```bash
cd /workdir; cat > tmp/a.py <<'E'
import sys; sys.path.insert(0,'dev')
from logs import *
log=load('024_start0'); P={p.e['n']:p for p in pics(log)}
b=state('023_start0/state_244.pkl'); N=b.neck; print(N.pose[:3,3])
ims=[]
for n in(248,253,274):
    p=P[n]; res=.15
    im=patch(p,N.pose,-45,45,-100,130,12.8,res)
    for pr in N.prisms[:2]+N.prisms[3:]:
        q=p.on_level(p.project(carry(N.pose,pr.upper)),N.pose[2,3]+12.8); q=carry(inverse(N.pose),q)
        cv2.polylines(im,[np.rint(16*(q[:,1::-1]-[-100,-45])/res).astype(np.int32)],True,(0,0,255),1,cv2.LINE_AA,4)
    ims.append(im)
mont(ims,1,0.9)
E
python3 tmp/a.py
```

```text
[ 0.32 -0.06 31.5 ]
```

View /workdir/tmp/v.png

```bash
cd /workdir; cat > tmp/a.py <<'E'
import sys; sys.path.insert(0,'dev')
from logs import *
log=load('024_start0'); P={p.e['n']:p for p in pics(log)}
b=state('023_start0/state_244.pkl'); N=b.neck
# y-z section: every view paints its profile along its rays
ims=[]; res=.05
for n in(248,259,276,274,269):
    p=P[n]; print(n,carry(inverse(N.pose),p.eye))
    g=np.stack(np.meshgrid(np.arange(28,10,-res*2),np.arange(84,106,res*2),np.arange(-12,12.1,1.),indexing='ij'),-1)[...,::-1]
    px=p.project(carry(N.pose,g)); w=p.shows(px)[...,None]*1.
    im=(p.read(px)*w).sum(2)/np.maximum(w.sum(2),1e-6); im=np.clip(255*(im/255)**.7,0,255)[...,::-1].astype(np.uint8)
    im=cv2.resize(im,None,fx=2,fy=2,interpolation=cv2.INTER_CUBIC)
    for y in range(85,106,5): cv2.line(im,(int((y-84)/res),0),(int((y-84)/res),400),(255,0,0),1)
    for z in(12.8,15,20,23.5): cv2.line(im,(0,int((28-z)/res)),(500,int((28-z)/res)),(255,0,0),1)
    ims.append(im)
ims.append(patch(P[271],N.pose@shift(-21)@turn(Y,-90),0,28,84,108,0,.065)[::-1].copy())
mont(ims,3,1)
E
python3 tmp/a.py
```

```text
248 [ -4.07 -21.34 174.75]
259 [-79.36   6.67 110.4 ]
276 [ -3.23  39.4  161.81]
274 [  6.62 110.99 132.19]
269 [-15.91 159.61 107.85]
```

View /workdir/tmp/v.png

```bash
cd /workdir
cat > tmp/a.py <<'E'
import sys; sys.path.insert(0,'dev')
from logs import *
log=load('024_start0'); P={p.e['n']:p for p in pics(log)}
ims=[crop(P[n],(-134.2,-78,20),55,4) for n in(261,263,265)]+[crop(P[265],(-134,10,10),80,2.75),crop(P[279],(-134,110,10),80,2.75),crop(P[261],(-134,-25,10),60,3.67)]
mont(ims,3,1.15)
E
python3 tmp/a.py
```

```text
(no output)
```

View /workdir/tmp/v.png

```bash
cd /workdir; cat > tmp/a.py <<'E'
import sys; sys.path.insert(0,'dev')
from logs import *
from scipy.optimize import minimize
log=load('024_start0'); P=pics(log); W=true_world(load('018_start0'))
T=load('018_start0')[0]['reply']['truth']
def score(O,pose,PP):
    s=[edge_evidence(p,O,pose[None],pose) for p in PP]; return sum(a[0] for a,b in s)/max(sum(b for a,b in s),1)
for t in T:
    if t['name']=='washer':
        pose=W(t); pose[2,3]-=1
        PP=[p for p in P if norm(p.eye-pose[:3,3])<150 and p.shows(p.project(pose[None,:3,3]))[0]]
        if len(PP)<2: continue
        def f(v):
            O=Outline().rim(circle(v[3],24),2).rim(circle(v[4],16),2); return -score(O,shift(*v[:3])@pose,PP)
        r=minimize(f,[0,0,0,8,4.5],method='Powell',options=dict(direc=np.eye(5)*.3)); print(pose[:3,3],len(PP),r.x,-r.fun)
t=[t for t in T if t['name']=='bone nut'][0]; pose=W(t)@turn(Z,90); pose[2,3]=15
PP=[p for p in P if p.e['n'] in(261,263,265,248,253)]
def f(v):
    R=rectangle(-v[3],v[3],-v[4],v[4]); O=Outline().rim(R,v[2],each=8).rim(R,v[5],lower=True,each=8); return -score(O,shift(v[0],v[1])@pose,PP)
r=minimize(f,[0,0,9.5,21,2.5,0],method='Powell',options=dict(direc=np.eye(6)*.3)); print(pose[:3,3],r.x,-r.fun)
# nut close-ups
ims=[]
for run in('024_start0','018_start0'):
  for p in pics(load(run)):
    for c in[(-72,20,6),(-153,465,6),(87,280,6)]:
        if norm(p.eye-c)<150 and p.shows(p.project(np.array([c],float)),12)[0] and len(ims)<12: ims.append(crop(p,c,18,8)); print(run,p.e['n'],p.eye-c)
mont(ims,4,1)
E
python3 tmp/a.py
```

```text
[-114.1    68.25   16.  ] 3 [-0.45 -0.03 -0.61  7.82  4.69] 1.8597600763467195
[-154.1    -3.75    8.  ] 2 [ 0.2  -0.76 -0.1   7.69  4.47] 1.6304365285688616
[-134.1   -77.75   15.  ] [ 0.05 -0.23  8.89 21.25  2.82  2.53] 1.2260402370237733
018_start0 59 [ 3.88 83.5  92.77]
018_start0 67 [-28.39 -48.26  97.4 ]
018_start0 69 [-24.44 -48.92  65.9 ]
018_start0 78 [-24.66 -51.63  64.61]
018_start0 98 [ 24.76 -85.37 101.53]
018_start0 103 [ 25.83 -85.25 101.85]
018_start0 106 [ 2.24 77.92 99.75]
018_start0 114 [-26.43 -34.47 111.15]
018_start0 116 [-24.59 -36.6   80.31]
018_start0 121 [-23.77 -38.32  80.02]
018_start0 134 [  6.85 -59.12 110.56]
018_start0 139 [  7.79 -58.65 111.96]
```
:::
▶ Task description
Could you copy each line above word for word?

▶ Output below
```bash
cd /workdir; cat > tmp/a.py <<'E'
import sys; sys.path.insert(0,'dev')
from logs import *
log=load('024_start0'); P={p.e['n']:p for p in pics(log)}
b=state('023_start0/state_244.pkl'); N=b.neck; print(N.pose[:3,3])
ims=[]
for n in(248,253,274):
    p=P[n]; res=.15
    im=patch(p,N.pose,-45,45,-100,130,12.8,res)
    for pr in N.prisms[:2]+N.prisms[3:]:
        q=p.on_level(p.project(carry(N.pose,pr.upper)),N.pose[2,3]+12.8); q=carry(inverse(N.pose),q)
        cv2.polylines(im,[np.rint(16*(q[:,1::-1]-[-100,-45])/res).astype(np.int32)],True,(0,0,255),1,cv2.LINE_AA,4)
    ims.append(im)
mont(ims,1,0.9)
E
python3 tmp/a.py
```

```text
[ 0.32 -0.06 31.5 ]
```

View /workdir/tmp/v.png

```bash
cd /workdir; cat > tmp/a.py <<'E'
import sys; sys.path.insert(0,'dev')
from logs import *
log=load('024_start0'); P={p.e['n']:p for p in pics(log)}
b=state('023_start0/state_244.pkl'); N=b.neck
# y-z section: every view paints its profile along its rays
ims=[]; res=.05
for n in(248,259,276,274,269):
    p=P[n]; print(n,carry(inverse(N.pose),p.eye))
    g=np.stack(np.meshgrid(np.arange(28,10,-res*2),np.arange(84,106,res*2),np.arange(-12,12.1,1.),indexing='ij'),-1)[...,::-1]
    px=p.project(carry(N.pose,g)); w=p.shows(px)[...,None]*1.
    im=(p.read(px)*w).sum(2)/np.maximum(w.sum(2),1e-6); im=np.clip(255*(im/255)**.7,0,255)[...,::-1].astype(np.uint8)
    im=cv2.resize(im,None,fx=2,fy=2,interpolation=cv2.INTER_CUBIC)
    for y in range(85,106,5): cv2.line(im,(int((y-84)/res),0),(int((y-84)/res),400),(255,0,0),1)
    for z in(12.8,15,20,23.5): cv2.line(im,(0,int((28-z)/res)),(500,int((28-z)/res)),(255,0,0),1)
    ims.append(im)
ims.append(patch(P[271],N.pose@shift(-21)@turn(Y,-90),0,28,84,108,0,.065)[::-1].copy())
mont(ims,3,1)
E
python3 tmp/a.py
```

```text
248 [ -4.07 -21.34 174.75]
259 [-79.36   6.67 110.4 ]
276 [ -3.23  39.4  161.81]
274 [  6.62 110.99 132.19]
269 [-15.91 159.61 107.85]
```

View /workdir/tmp/v.png

```bash
cd /workdir
cat > tmp/a.py <<'E'
import sys; sys.path.insert(0,'dev')
from logs import *
log=load('024_start0'); P={p.e['n']:p for p in pics(log)}
ims=[crop(P[n],(-134.2,-78,20),55,4) for n in(261,263,265)]+[crop(P[265],(-134,10,10),80,2.75),crop(P[279],(-134,110,10),80,2.75),crop(P[261],(-134,-25,10),60,3.67)]
mont(ims,3,1.15)
E
python3 tmp/a.py
```

```text
(no output)
```

View /workdir/tmp/v.png

```bash
cd /workdir; cat > tmp/a.py <<'E'
import sys; sys.path.insert(0,'dev')
from logs import *
from scipy.optimize import minimize
log=load('024_start0'); P=pics(log); W=true_world(load('018_start0'))
T=load('018_start0')[0]['reply']['truth']
def score(O,pose,PP):
    s=[edge_evidence(p,O,pose[None],pose) for p in PP]; return sum(a[0] for a,b in s)/max(sum(b for a,b in s),1)
for t in T:
    if t['name']=='washer':
        pose=W(t); pose[2,3]-=1
        PP=[p for p in P if norm(p.eye-pose[:3,3])<150 and p.shows(p.project(pose[None,:3,3]))[0]]
        if len(PP)<2: continue
        def f(v):
            O=Outline().rim(circle(v[3],24),2).rim(circle(v[4],16),2); return -score(O,shift(*v[:3])@pose,PP)
        r=minimize(f,[0,0,0,8,4.5],method='Powell',options=dict(direc=np.eye(5)*.3)); print(pose[:3,3],len(PP),r.x,-r.fun)
t=[t for t in T if t['name']=='bone nut'][0]; pose=W(t)@turn(Z,90); pose[2,3]=15
PP=[p for p in P if p.e['n'] in(261,263,265,248,253)]
def f(v):
    R=rectangle(-v[3],v[3],-v[4],v[4]); O=Outline().rim(R,v[2],each=8).rim(R,v[5],lower=True,each=8); return -score(O,shift(v[0],v[1])@pose,PP)
r=minimize(f,[0,0,9.5,21,2.5,0],method='Powell',options=dict(direc=np.eye(6)*.3)); print(pose[:3,3],r.x,-r.fun)
# nut close-ups
ims=[]
for run in('024_start0','018_start0'):
  for p in pics(load(run)):
    for c in[(-72,20,6),(-153,465,6),(87,280,6)]:
        if norm(p.eye-c)<150 and p.shows(p.project(np.array([c],float)),12)[0] and len(ims)<12: ims.append(crop(p,c,18,8)); print(run,p.e['n'],p.eye-c)
mont(ims,4,1)
E
python3 tmp/a.py
```

```text
[-114.1    68.25   16.  ] 3 [-0.45 -0.03 -0.61  7.82  4.69] 1.8597600763467195
[-154.1    -3.75    8.  ] 2 [ 0.2  -0.76 -0.1   7.69  4.47] 1.6304365285688616
[-134.1   -77.75   15.  ] [ 0.05 -0.23  8.89 21.25  2.82  2.53] 1.2260402370237733
018_start0 59 [ 3.88 83.5  92.77]
018_start0 67 [-28.39 -48.26  97.4 ]
018_start0 69 [-24.44 -48.92  65.9 ]
018_start0 78 [-24.66 -51.63  64.61]
018_start0 98 [ 24.76 -85.37 101.53]
018_start0 103 [ 25.83 -85.25 101.85]
018_start0 106 [ 2.24 77.92 99.75]
018_start0 114 [-26.43 -34.47 111.15]
018_start0 116 [-24.59 -36.6   80.31]
018_start0 121 [-23.77 -38.32  80.02]
018_start0 134 [  6.85 -59.12 110.56]
018_start0 139 [  7.79 -58.65 111.96]
```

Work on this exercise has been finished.